Kutup bölgesinden de kaygı verici haberler geliyor. Dev buzullar erimeye yüz tutuyor. Biz 5 yıl önce Alaska’nın kuzeyinde yaptığımız bir seyahatte böyle bir olayı izlemek fırsatını bulmuştuk. Küresel ısınmanın nedenlerini bize anlatan rehberimiz, bunu “doğanın intikamı” diye ifade etmişti. “İnsanlar doğanın dengesini bozdukça buzulların erimesi, suların taşması, denizlerin yükselmesi, bu ortamda yaşayan hayvan ve bitkilerin yok olması kaçınılmaz” demişti o çevreci uzman.
Son zamanlarda Grönland’ın da küresel ısınmadan etkilendiği ve oradaki bazı buz kitlelerinin eriyerek denize döküldüklerini gösteren resimler dünya basınında yer aldı.

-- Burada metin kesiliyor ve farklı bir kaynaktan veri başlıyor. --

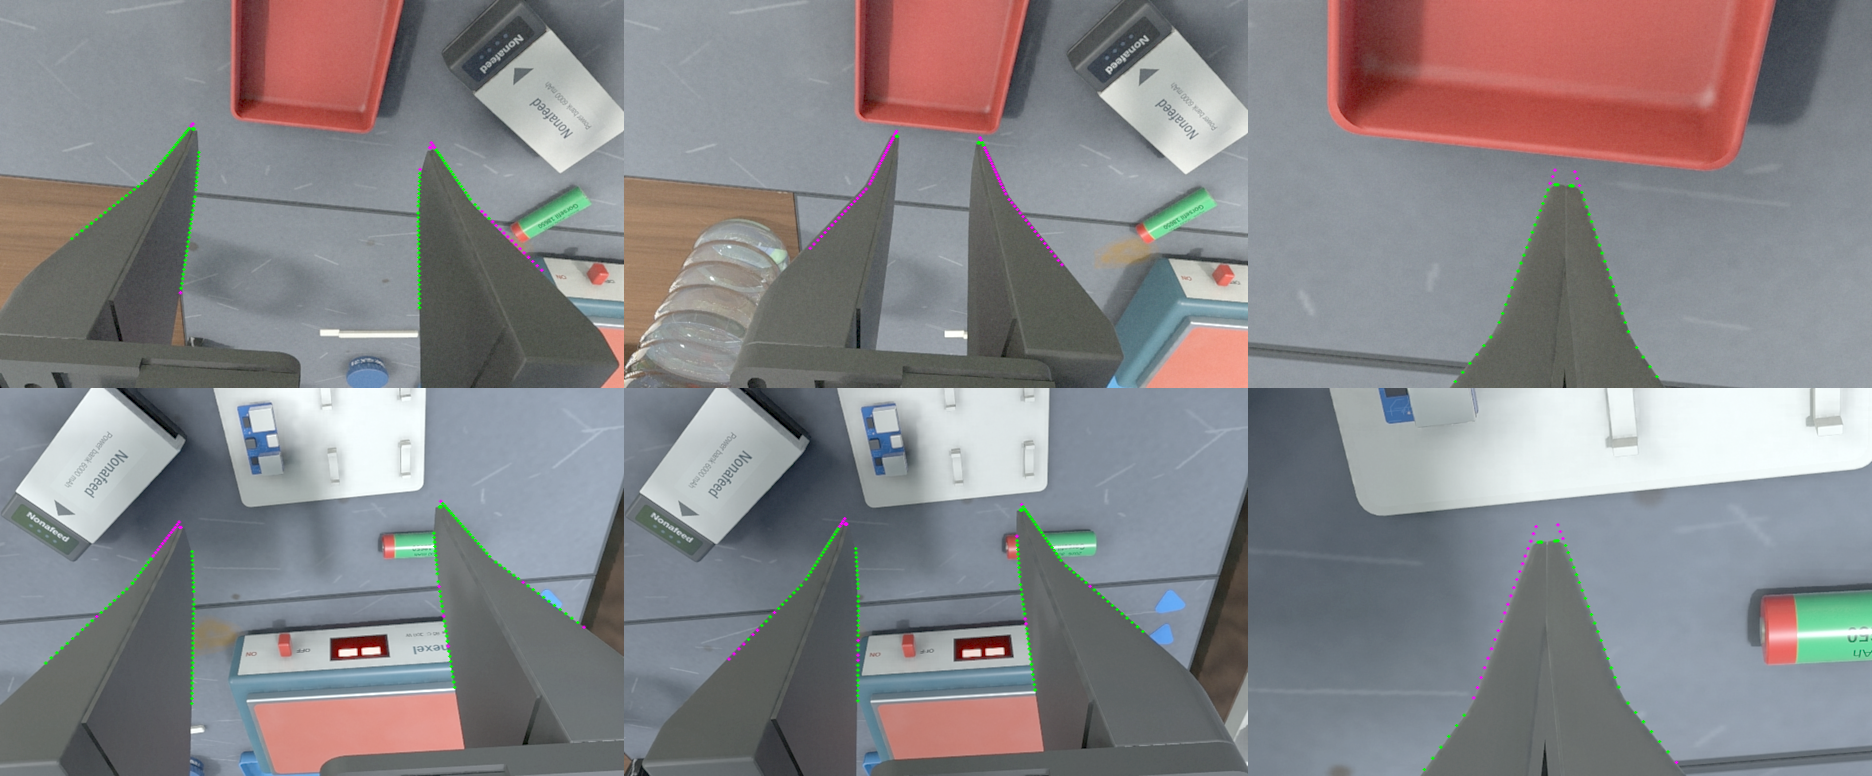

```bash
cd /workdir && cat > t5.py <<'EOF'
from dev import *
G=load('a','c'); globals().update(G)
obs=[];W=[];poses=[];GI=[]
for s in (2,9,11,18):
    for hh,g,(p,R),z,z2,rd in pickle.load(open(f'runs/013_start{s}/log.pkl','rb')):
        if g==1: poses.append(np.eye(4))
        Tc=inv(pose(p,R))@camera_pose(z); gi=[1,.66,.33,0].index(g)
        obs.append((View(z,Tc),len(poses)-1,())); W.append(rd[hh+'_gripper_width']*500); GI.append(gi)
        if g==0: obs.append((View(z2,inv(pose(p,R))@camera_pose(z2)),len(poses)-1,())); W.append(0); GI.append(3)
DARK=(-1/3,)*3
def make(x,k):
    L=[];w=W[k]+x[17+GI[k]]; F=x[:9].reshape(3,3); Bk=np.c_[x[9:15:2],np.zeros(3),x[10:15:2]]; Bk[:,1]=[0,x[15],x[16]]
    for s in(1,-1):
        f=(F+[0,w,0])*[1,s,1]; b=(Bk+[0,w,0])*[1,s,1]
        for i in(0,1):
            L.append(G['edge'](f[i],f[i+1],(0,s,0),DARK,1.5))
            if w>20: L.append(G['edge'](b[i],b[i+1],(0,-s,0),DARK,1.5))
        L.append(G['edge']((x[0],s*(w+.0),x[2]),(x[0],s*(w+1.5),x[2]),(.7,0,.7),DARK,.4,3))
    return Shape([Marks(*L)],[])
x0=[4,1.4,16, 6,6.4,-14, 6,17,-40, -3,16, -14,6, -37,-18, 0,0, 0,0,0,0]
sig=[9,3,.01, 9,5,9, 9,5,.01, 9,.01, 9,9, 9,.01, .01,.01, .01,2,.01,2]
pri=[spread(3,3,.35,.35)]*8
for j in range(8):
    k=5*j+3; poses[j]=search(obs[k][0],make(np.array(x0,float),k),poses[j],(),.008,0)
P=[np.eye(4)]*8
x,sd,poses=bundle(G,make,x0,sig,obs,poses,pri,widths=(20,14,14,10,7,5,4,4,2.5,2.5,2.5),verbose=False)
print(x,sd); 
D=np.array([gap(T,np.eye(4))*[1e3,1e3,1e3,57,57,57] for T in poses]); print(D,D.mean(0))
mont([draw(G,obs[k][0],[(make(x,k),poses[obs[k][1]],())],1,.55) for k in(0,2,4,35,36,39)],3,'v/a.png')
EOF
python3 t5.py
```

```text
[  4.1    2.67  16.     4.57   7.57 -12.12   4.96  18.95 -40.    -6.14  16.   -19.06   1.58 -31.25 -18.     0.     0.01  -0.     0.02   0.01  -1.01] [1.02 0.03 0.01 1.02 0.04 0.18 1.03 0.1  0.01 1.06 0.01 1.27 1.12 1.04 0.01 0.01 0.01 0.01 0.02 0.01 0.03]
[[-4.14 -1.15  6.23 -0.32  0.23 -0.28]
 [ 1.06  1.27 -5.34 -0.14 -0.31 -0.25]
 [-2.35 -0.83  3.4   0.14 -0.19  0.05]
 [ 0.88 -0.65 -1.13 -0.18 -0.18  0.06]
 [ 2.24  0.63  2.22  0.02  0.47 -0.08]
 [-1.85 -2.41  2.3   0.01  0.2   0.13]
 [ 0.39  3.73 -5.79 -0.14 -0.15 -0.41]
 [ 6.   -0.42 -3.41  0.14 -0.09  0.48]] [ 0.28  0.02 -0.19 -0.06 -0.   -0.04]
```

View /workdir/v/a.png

Çevrecilerin bir süreden beri yaptıkları uyarılar, bir ölçüde farkındalık yaratmış ve birçok devletleri ve kurumları harekete geçirmiş bulunuyor. Ancak alınması gereken tedbirler konusunda uluslararası bir konsensüs hala yok maalesef.
Sadece sıcaklar olsa
Türkiye bugünlerde bir sıcak dalganın etkisi altında. Havanın bu derecede ısınması, belki de “iklim değişikliği” ve doğanın dengelerinin altüst olmasını hatırlatacaktır.
Dünyanın birçok yerinde olduğu gibi, Türkiye’de de seller, olmadık türden fırtınalar, hortumlar gibi doğal afetler son zamanlarda bir hayli sıklaştı.
Yani Türkiye de “küresel ısınma”dan nasibini alıyor. Ama doğadaki dengelerin bozulmasında bir de Türkiye’nin kendi ihmallerinin ve yanlış davranışlarının payı var. Örneğin hava kirliliğinin artmasında, eski verimli toprakların erozyona uğramasında, denizlerde balıkçılığın ve ayrıca tarımın, hayvancılığın gerilemesinde kabahat bizlerdedir. Bu olumsuzluklar karşısında bunların esas nedenlerini iyi tespit etmek ve ona göre gereken tedbirleri almak gerekir.
Ekonomik kalkınma, sanayileşme, kentleşme gibi hamlelerin, doğayı bozmadan, dengeleri altüst etmeden gerçekleştirilmesi mümkündür. İyi bir yaşamın kötü doğa şartlarında sağlanamayacağı unutulmamalıdır.